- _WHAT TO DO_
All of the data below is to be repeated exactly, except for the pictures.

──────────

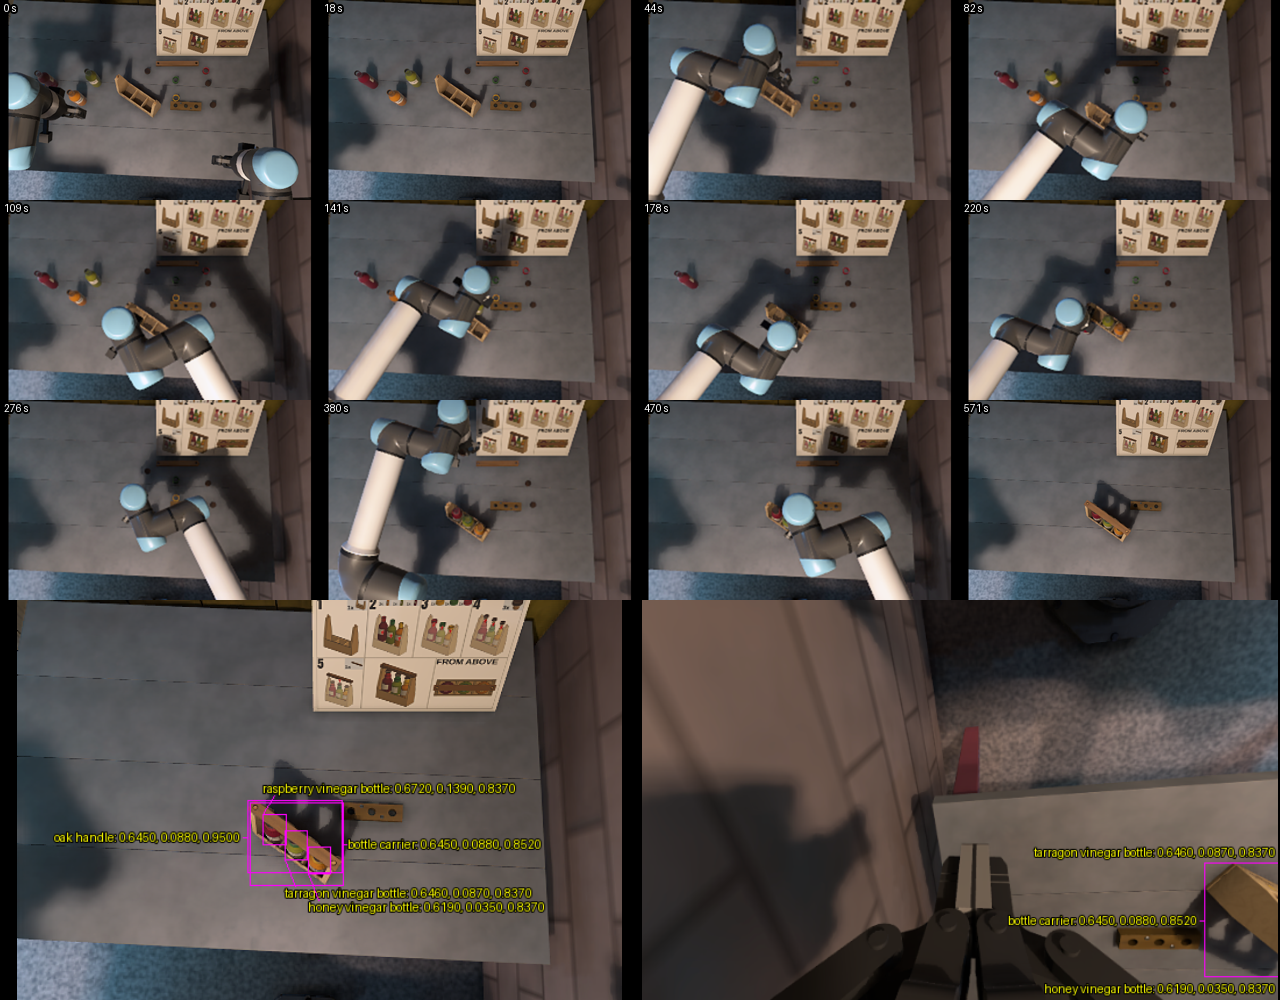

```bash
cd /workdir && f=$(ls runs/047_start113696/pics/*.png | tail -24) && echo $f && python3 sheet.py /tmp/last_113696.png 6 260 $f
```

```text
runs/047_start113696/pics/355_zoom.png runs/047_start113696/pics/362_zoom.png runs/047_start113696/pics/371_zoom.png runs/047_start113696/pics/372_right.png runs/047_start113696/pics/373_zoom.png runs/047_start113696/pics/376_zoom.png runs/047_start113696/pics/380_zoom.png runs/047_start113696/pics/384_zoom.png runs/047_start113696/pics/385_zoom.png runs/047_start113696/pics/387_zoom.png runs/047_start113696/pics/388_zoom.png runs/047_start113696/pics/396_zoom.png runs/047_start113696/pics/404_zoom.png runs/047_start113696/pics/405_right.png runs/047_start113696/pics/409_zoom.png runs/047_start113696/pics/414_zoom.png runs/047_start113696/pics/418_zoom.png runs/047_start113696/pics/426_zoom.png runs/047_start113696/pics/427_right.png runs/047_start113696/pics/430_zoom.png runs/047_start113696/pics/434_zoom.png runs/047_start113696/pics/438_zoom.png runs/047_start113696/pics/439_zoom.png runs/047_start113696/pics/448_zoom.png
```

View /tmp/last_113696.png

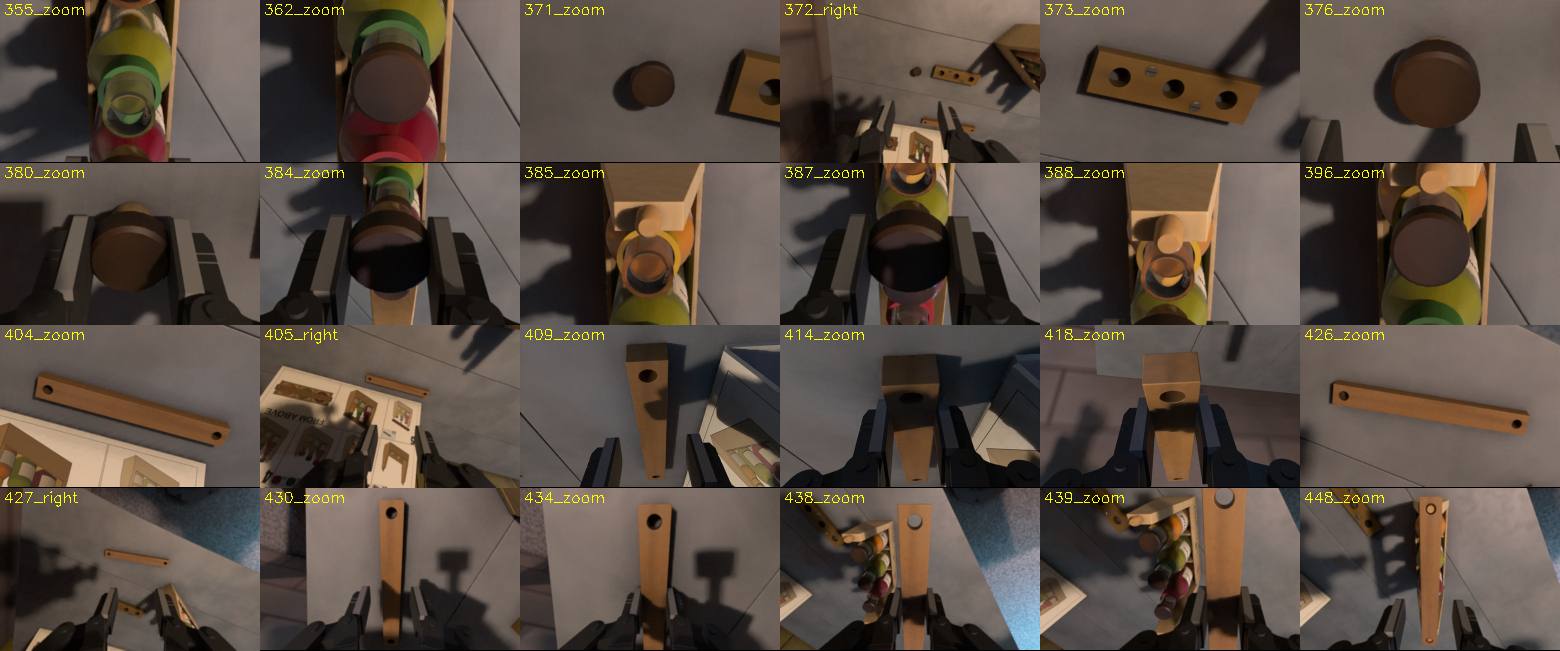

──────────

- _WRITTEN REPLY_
```bash
cd /workdir && f=$(ls runs/047_start113696/pics/*.png | tail -24) && echo $f && python3 sheet.py /tmp/last_113696.png 6 260 $f
```

```text
runs/047_start113696/pics/355_zoom.png runs/047_start113696/pics/362_zoom.png runs/047_start113696/pics/371_zoom.png runs/047_start113696/pics/372_right.png runs/047_start113696/pics/373_zoom.png runs/047_start113696/pics/376_zoom.png runs/047_start113696/pics/380_zoom.png runs/047_start113696/pics/384_zoom.png runs/047_start113696/pics/385_zoom.png runs/047_start113696/pics/387_zoom.png runs/047_start113696/pics/388_zoom.png runs/047_start113696/pics/396_zoom.png runs/047_start113696/pics/404_zoom.png runs/047_start113696/pics/405_right.png runs/047_start113696/pics/409_zoom.png runs/047_start113696/pics/414_zoom.png runs/047_start113696/pics/418_zoom.png runs/047_start113696/pics/426_zoom.png runs/047_start113696/pics/427_right.png runs/047_start113696/pics/430_zoom.png runs/047_start113696/pics/434_zoom.png runs/047_start113696/pics/438_zoom.png runs/047_start113696/pics/439_zoom.png runs/047_start113696/pics/448_zoom.png
```

View /tmp/last_113696.png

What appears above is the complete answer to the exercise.